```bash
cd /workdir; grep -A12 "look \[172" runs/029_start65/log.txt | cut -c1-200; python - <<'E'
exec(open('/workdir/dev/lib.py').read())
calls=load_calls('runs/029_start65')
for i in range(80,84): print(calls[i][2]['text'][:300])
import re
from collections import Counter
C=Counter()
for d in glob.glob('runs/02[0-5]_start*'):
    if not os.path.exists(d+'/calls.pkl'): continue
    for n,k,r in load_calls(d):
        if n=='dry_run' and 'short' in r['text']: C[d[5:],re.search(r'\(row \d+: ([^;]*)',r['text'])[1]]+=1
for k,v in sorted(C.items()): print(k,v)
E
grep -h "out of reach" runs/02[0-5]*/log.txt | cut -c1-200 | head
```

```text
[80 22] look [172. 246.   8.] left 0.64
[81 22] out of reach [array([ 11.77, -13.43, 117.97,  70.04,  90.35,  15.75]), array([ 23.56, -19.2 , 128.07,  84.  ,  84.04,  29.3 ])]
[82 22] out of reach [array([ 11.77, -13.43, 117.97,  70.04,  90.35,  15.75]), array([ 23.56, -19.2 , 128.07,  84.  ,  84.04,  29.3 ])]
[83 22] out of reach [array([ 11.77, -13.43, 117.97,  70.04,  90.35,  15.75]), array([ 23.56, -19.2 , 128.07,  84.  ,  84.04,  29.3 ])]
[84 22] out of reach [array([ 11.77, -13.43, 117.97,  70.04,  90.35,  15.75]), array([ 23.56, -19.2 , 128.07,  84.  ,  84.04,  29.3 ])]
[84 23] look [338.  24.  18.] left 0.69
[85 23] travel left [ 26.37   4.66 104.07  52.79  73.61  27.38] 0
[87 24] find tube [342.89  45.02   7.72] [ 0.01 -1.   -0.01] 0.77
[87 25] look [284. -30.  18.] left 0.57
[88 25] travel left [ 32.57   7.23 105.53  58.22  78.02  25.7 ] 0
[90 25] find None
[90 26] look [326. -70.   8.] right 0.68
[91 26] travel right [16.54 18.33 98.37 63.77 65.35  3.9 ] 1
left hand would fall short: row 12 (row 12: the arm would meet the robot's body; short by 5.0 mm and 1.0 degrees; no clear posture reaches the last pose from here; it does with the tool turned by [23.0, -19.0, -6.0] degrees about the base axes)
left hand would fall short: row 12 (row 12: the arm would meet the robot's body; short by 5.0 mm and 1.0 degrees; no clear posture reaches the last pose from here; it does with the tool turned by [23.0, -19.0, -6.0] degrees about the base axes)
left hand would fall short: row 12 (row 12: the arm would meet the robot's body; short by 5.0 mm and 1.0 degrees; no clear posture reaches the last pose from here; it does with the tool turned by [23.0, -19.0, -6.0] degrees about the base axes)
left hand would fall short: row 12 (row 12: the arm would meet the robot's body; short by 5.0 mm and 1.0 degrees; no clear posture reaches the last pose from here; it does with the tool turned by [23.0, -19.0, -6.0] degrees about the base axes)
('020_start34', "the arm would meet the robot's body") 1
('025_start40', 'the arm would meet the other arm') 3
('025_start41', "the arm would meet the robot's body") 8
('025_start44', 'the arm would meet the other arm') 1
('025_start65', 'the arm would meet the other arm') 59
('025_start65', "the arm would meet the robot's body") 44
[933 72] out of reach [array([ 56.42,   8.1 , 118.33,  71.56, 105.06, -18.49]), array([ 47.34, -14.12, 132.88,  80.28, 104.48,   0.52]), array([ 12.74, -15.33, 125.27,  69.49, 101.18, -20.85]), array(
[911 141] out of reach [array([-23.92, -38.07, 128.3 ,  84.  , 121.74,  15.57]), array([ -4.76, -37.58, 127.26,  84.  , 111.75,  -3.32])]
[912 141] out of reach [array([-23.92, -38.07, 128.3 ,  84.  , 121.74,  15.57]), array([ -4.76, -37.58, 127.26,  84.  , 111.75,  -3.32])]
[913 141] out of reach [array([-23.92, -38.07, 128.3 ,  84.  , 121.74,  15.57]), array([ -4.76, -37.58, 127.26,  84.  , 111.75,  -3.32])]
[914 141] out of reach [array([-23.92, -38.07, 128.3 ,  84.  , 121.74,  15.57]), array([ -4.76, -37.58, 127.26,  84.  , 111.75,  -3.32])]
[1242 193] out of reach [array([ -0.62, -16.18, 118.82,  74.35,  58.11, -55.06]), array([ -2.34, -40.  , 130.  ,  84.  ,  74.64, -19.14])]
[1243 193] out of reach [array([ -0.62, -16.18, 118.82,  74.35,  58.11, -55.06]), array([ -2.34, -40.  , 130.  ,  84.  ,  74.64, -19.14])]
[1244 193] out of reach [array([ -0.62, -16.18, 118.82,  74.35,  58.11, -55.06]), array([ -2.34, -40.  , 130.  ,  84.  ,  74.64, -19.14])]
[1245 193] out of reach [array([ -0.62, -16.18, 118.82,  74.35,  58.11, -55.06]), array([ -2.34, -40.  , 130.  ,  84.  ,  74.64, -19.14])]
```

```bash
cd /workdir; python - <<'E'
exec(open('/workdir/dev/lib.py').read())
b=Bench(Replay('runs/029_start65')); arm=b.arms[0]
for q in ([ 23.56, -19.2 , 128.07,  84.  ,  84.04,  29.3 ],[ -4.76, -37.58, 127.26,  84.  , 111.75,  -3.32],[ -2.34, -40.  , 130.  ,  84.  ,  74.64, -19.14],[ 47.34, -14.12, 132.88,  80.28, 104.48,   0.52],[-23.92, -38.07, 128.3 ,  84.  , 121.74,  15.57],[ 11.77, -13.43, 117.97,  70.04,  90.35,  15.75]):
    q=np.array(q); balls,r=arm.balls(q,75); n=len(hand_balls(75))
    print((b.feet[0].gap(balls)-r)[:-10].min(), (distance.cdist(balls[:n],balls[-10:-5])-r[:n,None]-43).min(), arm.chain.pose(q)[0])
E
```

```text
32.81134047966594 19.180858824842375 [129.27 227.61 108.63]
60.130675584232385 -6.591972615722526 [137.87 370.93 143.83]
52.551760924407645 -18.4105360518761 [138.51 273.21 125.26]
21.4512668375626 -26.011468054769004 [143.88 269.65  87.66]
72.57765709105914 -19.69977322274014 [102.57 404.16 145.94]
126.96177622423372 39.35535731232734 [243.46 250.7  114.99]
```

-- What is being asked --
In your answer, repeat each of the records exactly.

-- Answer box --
```bash
cd /workdir; grep -A12 "look \[172" runs/029_start65/log.txt | cut -c1-200; python - <<'E'
exec(open('/workdir/dev/lib.py').read())
calls=load_calls('runs/029_start65')
for i in range(80,84): print(calls[i][2]['text'][:300])
import re
from collections import Counter
C=Counter()
for d in glob.glob('runs/02[0-5]_start*'):
    if not os.path.exists(d+'/calls.pkl'): continue
    for n,k,r in load_calls(d):
        if n=='dry_run' and 'short' in r['text']: C[d[5:],re.search(r'\(row \d+: ([^;]*)',r['text'])[1]]+=1
for k,v in sorted(C.items()): print(k,v)
E
grep -h "out of reach" runs/02[0-5]*/log.txt | cut -c1-200 | head
```

```text
[80 22] look [172. 246.   8.] left 0.64
[81 22] out of reach [array([ 11.77, -13.43, 117.97,  70.04,  90.35,  15.75]), array([ 23.56, -19.2 , 128.07,  84.  ,  84.04,  29.3 ])]
[82 22] out of reach [array([ 11.77, -13.43, 117.97,  70.04,  90.35,  15.75]), array([ 23.56, -19.2 , 128.07,  84.  ,  84.04,  29.3 ])]
[83 22] out of reach [array([ 11.77, -13.43, 117.97,  70.04,  90.35,  15.75]), array([ 23.56, -19.2 , 128.07,  84.  ,  84.04,  29.3 ])]
[84 22] out of reach [array([ 11.77, -13.43, 117.97,  70.04,  90.35,  15.75]), array([ 23.56, -19.2 , 128.07,  84.  ,  84.04,  29.3 ])]
[84 23] look [338.  24.  18.] left 0.69
[85 23] travel left [ 26.37   4.66 104.07  52.79  73.61  27.38] 0
[87 24] find tube [342.89  45.02   7.72] [ 0.01 -1.   -0.01] 0.77
[87 25] look [284. -30.  18.] left 0.57
[88 25] travel left [ 32.57   7.23 105.53  58.22  78.02  25.7 ] 0
[90 25] find None
[90 26] look [326. -70.   8.] right 0.68
[91 26] travel right [16.54 18.33 98.37 63.77 65.35  3.9 ] 1
left hand would fall short: row 12 (row 12: the arm would meet the robot's body; short by 5.0 mm and 1.0 degrees; no clear posture reaches the last pose from here; it does with the tool turned by [23.0, -19.0, -6.0] degrees about the base axes)
left hand would fall short: row 12 (row 12: the arm would meet the robot's body; short by 5.0 mm and 1.0 degrees; no clear posture reaches the last pose from here; it does with the tool turned by [23.0, -19.0, -6.0] degrees about the base axes)
left hand would fall short: row 12 (row 12: the arm would meet the robot's body; short by 5.0 mm and 1.0 degrees; no clear posture reaches the last pose from here; it does with the tool turned by [23.0, -19.0, -6.0] degrees about the base axes)
left hand would fall short: row 12 (row 12: the arm would meet the robot's body; short by 5.0 mm and 1.0 degrees; no clear posture reaches the last pose from here; it does with the tool turned by [23.0, -19.0, -6.0] degrees about the base axes)
('020_start34', "the arm would meet the robot's body") 1
('025_start40', 'the arm would meet the other arm') 3
('025_start41', "the arm would meet the robot's body") 8
('025_start44', 'the arm would meet the other arm') 1
('025_start65', 'the arm would meet the other arm') 59
('025_start65', "the arm would meet the robot's body") 44
[933 72] out of reach [array([ 56.42,   8.1 , 118.33,  71.56, 105.06, -18.49]), array([ 47.34, -14.12, 132.88,  80.28, 104.48,   0.52]), array([ 12.74, -15.33, 125.27,  69.49, 101.18, -20.85]), array(
[911 141] out of reach [array([-23.92, -38.07, 128.3 ,  84.  , 121.74,  15.57]), array([ -4.76, -37.58, 127.26,  84.  , 111.75,  -3.32])]
[912 141] out of reach [array([-23.92, -38.07, 128.3 ,  84.  , 121.74,  15.57]), array([ -4.76, -37.58, 127.26,  84.  , 111.75,  -3.32])]
[913 141] out of reach [array([-23.92, -38.07, 128.3 ,  84.  , 121.74,  15.57]), array([ -4.76, -37.58, 127.26,  84.  , 111.75,  -3.32])]
[914 141] out of reach [array([-23.92, -38.07, 128.3 ,  84.  , 121.74,  15.57]), array([ -4.76, -37.58, 127.26,  84.  , 111.75,  -3.32])]
[1242 193] out of reach [array([ -0.62, -16.18, 118.82,  74.35,  58.11, -55.06]), array([ -2.34, -40.  , 130.  ,  84.  ,  74.64, -19.14])]
[1243 193] out of reach [array([ -0.62, -16.18, 118.82,  74.35,  58.11, -55.06]), array([ -2.34, -40.  , 130.  ,  84.  ,  74.64, -19.14])]
[1244 193] out of reach [array([ -0.62, -16.18, 118.82,  74.35,  58.11, -55.06]), array([ -2.34, -40.  , 130.  ,  84.  ,  74.64, -19.14])]
[1245 193] out of reach [array([ -0.62, -16.18, 118.82,  74.35,  58.11, -55.06]), array([ -2.34, -40.  , 130.  ,  84.  ,  74.64, -19.14])]
```

```bash
cd /workdir; python - <<'E'
exec(open('/workdir/dev/lib.py').read())
b=Bench(Replay('runs/029_start65')); arm=b.arms[0]
for q in ([ 23.56, -19.2 , 128.07,  84.  ,  84.04,  29.3 ],[ -4.76, -37.58, 127.26,  84.  , 111.75,  -3.32],[ -2.34, -40.  , 130.  ,  84.  ,  74.64, -19.14],[ 47.34, -14.12, 132.88,  80.28, 104.48,   0.52],[-23.92, -38.07, 128.3 ,  84.  , 121.74,  15.57],[ 11.77, -13.43, 117.97,  70.04,  90.35,  15.75]):
    q=np.array(q); balls,r=arm.balls(q,75); n=len(hand_balls(75))
    print((b.feet[0].gap(balls)-r)[:-10].min(), (distance.cdist(balls[:n],balls[-10:-5])-r[:n,None]-43).min(), arm.chain.pose(q)[0])
E
```

```text
32.81134047966594 19.180858824842375 [129.27 227.61 108.63]
60.130675584232385 -6.591972615722526 [137.87 370.93 143.83]
52.551760924407645 -18.4105360518761 [138.51 273.21 125.26]
21.4512668375626 -26.011468054769004 [143.88 269.65  87.66]
72.57765709105914 -19.69977322274014 [102.57 404.16 145.94]
126.96177622423372 39.35535731232734 [243.46 250.7  114.99]
```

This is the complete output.